We primarily focus on threose nucleic acid (TNA), which contains a noncanonical tetrose moiety and is thus refractory to nuclease digestion. We leverage in vitro selection to identify TNA aptamers towards therapeutic target proteins, and catalytic TNAs (TNAzymes) with RNA endonuclease and RNA ligase activities. Specifically, an RNA-cleaving TNAzyme discriminates single point mutation within the substrate, and induces allele-specific gene silencing in living cells. An RNA ligase TNAzyme introduces a noncanonical 2’-5’ phosphodiester linkage in the product, and can thus modulate RNA function. An in vitro selected c-Myc-binding TNA aptamer can be assembled into a heterobifunctional PROTAC to mediate targeted protein degradation. We also develop a chemoenzymatic method to install various chemical groups site-specifically onto DNA, and identify chemically modified DNAzyme variants that exhibit substantially enhanced catalytic activities and reduced metal ion dependence. These results underscore the importance of chemical modification in delivering functional nucleic acids with appealing properties.
核酸能折叠成具有特定的三级结构,拥有结合亲和力和催化活性,因此为化学和生物医学提供了多功能的分子工具。
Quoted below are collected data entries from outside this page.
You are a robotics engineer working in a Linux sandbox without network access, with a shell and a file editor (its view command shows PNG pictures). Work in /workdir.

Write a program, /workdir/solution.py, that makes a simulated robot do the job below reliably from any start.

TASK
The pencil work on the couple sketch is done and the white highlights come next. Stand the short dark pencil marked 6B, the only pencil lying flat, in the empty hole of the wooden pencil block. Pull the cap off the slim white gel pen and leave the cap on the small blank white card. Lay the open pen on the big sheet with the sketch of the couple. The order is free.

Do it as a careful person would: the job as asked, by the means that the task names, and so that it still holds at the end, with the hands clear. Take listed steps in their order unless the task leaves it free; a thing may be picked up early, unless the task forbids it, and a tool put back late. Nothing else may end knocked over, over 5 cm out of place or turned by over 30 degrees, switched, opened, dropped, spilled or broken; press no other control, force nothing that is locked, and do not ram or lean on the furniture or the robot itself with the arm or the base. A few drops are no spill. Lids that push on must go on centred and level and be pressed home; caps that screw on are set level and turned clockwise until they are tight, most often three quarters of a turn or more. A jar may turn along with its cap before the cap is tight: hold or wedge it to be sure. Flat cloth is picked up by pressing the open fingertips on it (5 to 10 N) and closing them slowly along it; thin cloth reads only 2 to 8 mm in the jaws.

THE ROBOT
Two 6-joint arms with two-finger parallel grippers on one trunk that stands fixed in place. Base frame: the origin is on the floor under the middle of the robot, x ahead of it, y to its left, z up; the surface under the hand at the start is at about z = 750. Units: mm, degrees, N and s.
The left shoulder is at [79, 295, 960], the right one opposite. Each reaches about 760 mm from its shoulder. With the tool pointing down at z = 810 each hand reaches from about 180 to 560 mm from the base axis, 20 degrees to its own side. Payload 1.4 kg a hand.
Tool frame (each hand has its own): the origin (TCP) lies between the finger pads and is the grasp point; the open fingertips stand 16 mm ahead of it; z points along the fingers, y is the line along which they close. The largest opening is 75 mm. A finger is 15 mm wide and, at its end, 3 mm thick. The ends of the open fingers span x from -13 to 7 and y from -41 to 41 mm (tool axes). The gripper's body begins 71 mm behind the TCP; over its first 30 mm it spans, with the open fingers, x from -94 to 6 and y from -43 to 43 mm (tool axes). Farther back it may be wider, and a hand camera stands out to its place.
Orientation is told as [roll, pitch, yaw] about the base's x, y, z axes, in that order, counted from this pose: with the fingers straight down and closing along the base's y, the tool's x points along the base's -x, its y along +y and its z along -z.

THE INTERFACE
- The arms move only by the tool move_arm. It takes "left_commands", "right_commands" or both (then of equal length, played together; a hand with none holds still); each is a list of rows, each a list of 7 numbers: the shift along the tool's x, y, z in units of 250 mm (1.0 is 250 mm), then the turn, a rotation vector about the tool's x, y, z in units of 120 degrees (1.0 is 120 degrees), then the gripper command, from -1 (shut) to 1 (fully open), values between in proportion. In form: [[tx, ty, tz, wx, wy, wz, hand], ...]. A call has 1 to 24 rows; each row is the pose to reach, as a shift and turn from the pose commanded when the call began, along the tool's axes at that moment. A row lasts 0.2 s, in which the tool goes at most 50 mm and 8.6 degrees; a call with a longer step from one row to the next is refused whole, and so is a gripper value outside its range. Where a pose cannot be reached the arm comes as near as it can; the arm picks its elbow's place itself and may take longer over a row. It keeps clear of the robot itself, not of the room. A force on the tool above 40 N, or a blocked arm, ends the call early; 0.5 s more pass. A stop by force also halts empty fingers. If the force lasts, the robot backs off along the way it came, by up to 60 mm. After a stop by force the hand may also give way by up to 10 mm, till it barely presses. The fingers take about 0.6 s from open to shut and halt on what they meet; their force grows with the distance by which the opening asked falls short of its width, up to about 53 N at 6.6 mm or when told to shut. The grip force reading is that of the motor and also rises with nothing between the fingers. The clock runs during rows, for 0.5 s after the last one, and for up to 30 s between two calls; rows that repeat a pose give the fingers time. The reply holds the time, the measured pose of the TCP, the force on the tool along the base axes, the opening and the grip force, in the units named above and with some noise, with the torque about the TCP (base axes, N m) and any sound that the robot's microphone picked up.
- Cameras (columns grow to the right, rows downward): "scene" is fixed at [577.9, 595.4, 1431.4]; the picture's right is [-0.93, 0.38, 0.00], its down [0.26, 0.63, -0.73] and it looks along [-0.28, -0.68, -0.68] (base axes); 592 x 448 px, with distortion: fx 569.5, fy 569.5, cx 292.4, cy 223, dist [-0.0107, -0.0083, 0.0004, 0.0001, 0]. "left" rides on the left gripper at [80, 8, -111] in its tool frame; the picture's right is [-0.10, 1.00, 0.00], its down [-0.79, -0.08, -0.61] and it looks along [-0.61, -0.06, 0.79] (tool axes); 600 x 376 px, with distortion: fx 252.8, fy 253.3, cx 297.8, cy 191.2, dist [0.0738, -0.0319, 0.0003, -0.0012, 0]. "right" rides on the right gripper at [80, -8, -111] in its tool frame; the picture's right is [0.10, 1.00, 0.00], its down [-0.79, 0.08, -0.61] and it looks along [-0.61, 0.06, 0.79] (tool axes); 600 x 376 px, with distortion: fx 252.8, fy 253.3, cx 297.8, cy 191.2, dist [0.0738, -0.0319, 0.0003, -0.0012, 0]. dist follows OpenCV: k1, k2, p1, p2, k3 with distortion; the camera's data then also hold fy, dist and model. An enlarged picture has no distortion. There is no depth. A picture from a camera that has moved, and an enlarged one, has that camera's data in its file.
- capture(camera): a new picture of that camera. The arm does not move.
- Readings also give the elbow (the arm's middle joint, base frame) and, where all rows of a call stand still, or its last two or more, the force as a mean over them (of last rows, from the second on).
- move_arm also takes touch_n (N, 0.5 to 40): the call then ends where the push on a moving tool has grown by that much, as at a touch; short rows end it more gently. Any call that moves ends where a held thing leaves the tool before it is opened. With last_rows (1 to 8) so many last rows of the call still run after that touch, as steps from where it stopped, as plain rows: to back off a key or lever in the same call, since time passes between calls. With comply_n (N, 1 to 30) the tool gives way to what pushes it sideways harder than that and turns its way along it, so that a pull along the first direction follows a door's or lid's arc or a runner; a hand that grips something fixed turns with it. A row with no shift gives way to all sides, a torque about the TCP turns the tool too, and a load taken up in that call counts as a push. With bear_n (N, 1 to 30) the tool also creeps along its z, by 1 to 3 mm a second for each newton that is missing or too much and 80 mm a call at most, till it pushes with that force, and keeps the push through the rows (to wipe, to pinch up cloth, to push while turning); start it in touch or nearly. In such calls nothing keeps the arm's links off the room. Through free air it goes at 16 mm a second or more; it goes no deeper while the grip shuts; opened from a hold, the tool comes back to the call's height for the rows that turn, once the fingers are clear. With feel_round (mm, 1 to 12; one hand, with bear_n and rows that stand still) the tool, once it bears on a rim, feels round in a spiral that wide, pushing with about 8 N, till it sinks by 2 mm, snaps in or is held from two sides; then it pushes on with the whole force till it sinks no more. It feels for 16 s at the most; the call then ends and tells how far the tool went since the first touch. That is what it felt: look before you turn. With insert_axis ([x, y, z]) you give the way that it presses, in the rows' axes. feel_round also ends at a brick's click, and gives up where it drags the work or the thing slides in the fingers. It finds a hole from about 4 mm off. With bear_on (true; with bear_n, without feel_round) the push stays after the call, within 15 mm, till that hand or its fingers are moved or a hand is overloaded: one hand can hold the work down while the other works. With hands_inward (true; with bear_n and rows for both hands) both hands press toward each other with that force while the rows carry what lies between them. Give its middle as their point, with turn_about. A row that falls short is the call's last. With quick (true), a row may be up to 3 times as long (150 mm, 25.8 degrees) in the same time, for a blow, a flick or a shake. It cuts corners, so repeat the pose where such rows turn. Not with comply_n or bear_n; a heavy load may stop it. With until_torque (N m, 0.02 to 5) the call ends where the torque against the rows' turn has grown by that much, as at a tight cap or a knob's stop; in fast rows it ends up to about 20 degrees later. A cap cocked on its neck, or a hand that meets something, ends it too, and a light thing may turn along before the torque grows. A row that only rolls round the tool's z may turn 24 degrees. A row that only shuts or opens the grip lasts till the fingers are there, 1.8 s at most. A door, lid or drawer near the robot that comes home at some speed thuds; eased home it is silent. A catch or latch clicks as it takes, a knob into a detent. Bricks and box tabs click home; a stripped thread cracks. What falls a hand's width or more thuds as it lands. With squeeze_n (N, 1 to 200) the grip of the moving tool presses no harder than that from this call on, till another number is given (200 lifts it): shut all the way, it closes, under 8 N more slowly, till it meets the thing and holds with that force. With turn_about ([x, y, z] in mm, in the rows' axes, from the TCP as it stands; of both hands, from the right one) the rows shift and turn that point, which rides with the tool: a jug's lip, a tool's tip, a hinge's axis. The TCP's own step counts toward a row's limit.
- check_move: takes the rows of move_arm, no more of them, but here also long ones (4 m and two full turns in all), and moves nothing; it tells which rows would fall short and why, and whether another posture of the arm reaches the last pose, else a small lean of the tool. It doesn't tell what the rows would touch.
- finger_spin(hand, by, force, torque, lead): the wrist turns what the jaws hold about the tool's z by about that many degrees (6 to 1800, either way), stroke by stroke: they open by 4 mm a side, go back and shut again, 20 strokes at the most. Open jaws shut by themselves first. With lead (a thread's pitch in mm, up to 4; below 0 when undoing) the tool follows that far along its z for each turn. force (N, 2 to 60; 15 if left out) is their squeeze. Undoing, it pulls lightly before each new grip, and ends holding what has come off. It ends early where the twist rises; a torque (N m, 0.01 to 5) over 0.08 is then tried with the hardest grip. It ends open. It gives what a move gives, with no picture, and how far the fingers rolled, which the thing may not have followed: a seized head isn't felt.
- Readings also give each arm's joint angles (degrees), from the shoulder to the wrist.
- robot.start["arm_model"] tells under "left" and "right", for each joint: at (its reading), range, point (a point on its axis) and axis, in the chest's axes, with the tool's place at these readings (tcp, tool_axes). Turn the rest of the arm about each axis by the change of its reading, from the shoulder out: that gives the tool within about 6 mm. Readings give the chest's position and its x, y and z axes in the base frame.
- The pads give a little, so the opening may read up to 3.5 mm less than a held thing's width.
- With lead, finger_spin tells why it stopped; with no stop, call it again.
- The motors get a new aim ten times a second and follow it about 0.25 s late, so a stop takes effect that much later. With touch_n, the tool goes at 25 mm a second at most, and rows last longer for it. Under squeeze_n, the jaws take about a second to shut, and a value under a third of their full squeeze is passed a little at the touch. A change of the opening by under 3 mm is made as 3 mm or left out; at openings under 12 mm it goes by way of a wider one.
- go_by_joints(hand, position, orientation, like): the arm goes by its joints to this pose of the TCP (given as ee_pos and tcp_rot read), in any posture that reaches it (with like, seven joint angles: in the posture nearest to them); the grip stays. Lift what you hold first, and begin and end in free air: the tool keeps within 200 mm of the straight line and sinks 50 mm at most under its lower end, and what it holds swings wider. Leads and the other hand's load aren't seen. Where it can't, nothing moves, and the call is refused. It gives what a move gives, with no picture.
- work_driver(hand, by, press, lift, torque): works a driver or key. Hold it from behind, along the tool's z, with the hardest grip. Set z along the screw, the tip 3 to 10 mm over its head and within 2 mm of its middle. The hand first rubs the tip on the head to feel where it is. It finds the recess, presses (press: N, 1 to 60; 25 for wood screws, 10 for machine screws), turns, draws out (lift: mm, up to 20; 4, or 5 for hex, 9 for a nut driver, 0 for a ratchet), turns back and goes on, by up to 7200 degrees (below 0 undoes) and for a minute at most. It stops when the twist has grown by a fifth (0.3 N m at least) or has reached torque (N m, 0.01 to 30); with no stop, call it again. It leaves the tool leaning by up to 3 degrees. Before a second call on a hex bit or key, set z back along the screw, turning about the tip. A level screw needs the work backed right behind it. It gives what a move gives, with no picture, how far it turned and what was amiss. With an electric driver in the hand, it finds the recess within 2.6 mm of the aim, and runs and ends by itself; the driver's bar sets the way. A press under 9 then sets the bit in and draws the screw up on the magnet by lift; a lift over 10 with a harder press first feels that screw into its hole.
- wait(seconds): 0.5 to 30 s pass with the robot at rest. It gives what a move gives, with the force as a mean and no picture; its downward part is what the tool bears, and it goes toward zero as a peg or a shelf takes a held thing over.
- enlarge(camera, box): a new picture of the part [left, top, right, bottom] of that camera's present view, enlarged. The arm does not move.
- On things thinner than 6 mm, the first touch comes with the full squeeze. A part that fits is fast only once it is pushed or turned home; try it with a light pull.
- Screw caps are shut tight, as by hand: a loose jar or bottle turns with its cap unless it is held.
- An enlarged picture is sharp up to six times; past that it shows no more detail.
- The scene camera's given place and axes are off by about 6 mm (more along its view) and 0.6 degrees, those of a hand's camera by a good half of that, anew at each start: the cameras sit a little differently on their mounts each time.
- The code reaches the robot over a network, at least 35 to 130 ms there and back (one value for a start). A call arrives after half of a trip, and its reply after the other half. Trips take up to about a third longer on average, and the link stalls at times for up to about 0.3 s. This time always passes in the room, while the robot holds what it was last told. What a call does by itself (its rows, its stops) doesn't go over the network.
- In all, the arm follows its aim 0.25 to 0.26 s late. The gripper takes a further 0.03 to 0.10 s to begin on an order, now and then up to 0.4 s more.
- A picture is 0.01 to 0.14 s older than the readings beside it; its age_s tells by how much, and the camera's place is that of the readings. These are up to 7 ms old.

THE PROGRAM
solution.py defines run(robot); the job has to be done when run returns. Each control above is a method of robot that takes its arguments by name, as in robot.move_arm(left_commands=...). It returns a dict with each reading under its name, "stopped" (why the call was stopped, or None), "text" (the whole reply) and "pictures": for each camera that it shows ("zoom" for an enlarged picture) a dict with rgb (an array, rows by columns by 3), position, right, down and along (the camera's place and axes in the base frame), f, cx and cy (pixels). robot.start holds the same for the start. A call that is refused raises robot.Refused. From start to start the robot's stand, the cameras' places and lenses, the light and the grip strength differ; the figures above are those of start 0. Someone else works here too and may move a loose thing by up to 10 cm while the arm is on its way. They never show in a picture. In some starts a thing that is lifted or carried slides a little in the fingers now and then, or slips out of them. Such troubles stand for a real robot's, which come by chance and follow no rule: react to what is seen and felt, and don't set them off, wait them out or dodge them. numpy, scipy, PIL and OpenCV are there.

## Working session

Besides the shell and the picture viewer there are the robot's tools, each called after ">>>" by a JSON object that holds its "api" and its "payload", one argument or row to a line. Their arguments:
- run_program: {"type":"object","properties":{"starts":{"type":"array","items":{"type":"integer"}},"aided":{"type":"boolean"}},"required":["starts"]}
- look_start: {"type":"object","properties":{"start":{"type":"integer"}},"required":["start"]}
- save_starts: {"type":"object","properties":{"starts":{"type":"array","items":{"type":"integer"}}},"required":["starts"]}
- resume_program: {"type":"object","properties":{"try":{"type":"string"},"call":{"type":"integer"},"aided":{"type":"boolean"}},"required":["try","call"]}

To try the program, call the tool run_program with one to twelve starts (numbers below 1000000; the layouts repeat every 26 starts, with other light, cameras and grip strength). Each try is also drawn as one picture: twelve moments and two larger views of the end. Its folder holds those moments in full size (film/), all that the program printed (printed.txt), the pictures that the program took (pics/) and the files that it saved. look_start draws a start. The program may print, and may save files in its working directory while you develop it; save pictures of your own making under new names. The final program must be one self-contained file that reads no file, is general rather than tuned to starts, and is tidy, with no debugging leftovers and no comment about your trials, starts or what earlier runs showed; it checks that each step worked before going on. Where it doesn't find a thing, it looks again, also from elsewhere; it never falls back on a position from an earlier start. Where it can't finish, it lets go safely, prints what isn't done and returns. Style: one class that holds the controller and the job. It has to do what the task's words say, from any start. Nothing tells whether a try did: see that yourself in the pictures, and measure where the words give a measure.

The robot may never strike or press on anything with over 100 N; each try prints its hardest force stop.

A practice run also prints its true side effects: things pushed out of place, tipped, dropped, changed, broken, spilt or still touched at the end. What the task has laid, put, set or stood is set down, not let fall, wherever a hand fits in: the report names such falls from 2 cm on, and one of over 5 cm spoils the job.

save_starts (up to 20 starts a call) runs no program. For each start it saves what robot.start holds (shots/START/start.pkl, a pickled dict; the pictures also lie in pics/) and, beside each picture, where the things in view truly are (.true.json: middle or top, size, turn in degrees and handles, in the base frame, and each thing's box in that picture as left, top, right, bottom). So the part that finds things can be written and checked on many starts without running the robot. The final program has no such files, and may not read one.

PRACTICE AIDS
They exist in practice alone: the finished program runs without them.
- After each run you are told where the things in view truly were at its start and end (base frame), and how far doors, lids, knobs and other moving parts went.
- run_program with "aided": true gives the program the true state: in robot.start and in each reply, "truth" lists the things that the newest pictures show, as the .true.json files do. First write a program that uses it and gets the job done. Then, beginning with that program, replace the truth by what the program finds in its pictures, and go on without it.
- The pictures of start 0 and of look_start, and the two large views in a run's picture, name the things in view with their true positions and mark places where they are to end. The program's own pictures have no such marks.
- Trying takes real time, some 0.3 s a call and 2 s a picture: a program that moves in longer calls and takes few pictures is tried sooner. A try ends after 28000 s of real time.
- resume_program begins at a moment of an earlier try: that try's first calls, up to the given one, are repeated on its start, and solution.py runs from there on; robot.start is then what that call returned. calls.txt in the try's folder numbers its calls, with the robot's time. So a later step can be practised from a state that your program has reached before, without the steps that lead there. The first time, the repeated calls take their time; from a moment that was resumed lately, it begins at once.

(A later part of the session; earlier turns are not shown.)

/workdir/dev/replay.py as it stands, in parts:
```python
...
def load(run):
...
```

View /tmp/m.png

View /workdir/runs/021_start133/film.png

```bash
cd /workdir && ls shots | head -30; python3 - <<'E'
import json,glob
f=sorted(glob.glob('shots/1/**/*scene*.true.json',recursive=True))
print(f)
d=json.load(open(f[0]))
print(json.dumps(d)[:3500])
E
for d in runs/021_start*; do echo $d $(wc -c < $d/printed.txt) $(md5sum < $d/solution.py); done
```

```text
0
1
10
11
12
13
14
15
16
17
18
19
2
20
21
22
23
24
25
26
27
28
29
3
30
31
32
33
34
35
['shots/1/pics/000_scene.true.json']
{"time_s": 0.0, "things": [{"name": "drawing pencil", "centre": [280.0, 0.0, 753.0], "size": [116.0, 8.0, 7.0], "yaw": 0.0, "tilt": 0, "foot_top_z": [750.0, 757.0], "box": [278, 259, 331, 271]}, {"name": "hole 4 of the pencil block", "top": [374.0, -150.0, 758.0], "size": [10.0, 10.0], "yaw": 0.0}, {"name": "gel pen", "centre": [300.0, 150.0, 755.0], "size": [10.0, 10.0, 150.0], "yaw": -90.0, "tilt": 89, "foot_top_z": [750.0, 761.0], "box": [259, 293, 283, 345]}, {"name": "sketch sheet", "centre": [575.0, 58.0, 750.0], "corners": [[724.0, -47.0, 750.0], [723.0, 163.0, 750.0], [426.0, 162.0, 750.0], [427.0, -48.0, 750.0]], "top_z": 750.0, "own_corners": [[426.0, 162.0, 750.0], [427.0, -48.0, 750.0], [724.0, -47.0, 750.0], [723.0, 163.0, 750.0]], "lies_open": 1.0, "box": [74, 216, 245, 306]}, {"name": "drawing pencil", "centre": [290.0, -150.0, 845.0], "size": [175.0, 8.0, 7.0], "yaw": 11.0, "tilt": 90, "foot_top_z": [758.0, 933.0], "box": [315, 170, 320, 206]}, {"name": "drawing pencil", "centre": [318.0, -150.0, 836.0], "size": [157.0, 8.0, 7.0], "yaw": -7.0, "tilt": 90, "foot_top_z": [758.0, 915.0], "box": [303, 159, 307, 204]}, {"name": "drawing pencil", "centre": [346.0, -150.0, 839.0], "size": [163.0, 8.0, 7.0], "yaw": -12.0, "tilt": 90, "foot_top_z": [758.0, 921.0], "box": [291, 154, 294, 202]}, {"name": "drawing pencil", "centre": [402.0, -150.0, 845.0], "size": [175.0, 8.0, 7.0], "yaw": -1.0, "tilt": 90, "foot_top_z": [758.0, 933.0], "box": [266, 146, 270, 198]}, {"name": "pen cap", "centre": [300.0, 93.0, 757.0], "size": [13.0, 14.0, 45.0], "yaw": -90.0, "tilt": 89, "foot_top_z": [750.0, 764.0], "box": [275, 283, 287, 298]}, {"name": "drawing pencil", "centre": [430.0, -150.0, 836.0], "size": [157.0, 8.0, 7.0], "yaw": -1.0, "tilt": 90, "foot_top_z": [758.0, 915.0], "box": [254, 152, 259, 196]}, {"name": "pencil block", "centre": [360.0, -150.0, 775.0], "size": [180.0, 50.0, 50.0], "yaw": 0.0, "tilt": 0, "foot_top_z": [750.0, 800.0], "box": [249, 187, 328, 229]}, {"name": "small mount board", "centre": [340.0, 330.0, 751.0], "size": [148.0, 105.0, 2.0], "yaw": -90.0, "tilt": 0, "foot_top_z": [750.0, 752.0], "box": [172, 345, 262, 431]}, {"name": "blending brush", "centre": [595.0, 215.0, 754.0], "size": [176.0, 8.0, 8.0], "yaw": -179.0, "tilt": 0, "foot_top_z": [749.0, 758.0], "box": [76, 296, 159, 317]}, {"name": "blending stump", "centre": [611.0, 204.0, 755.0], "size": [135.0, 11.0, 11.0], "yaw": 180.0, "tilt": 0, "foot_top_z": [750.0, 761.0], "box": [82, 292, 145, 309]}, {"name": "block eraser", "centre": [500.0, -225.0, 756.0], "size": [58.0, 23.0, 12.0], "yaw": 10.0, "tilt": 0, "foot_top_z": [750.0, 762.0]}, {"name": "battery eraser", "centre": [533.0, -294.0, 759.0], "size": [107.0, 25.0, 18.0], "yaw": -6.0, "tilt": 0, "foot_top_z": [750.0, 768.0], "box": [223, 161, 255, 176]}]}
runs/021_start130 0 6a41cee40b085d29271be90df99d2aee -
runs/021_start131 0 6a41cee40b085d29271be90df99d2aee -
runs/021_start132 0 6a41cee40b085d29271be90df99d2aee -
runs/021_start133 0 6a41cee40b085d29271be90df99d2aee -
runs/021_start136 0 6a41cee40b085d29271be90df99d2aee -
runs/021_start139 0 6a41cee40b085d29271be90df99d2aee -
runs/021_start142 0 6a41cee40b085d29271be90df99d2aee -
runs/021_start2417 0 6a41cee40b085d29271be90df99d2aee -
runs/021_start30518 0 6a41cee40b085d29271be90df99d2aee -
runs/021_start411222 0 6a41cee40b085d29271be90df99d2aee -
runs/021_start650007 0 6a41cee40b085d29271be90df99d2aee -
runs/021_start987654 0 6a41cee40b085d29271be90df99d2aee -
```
然而,功能性DNA和RNA由于易受核酸酶降解和化学功能性的有限性而固有的受限。异核酸(XNA)是具有优越生物稳定性和丰富化学多样性的合成遗传聚合物,为各种生物医学应用提供了有前景的新方法。
我们的主要研究重点是索糖核酸(TNA),它包含一个非典型的四碳糖基团,因此对核酸酶消化具有抵抗力。我们利用体外筛选技术识别针对治疗性目标蛋白的TNA适体,以及具有RNA内切酶和RNA连接酶活性的催化性TNA(TNA酶)。能够切割RNA的TNA酶可以区分底物中的单点突变,并在活细胞中引发等位基因特异性的基因沉默。另外,RNA连接酶联合TNA酶可以在产物中引入非典型的2′-5’磷酸二酯键,从而能够调节RNA的功能。经体外筛选得到的c-Myc结合TNA适体可以组装成异功能性的PROTAC,用以介导靶向蛋白降解。我们还开发了一种化学酶法,以位点特异性地在DNA上安装各种化学基团,并识别化学修饰的DNA酶变体,这些变体表现出显著增强的催化活性和降低的金属离子依赖性。这些结果突显了化学修饰在提供具有吸引力性质的功能性核酸方面的重要性。
Bio:
Hanyang Yu is a Professor in the College of Engineering and Applied Sciences at Nanjing University. He received his B.S. in Life Sciences from Peking University, and completed his Ph.D. in Biochemistry at Arizona State University under the mentorship of Prof. John Chaput studying in vitro selection of chemically modified nucleic acid aptamers. He then completed his postdoctoral work in the Department of Molecular Biophysics and Biochemistry at Yale University under the guidance of Prof. Dieter Söll before joining the faculty at Nanjing University in 2015. He has published research articles in journals such as Nat. Chem., J. Am. Chem. Soc., and Angew. Chem. Int. Ed. He was awarded the Jiangsu natural science fund for distinguished young scholars in 2023 to support his research on discovering functional xeno-nucleic acid molecules to provide novel chemical biology tools for various biomedical applications. He was also awarded the Chinese Chemical Society Life Chemistry Youth Innovation Award in 2024.
于涵洋教授现任南京大学工程与应用科学学院的教授职位。于教授本科毕业于北京大学生命科学院,后赴亚利桑那州立大学深造,师从约翰·查普特教授并完成其生物化学领域的博士研究。该研究聚焦于化学修饰核酸适体的体外筛选技术。继而在耶鲁大学分子生物物理学与生物化学系展开博士后研究,期间师从迪特尔·索尔教授。2015年,于教授入职南京大学。他的研究成果广泛发表于《自然化学》、《美国化学会杂志》以及《德国应用化学国际版》等重量级学术期刊。
在科研成就方面,于教授于2023年被授予江苏省杰出青年自然科学基金,此基金旨在支持他在发现具有功能性的异核酸分子领域的研究工作,这一领域的探索为各类生物医学应用提供了新颖且具有潜在价值的化学生物学工具。2024年于教授获得中国化学会生命化学青年创新奖。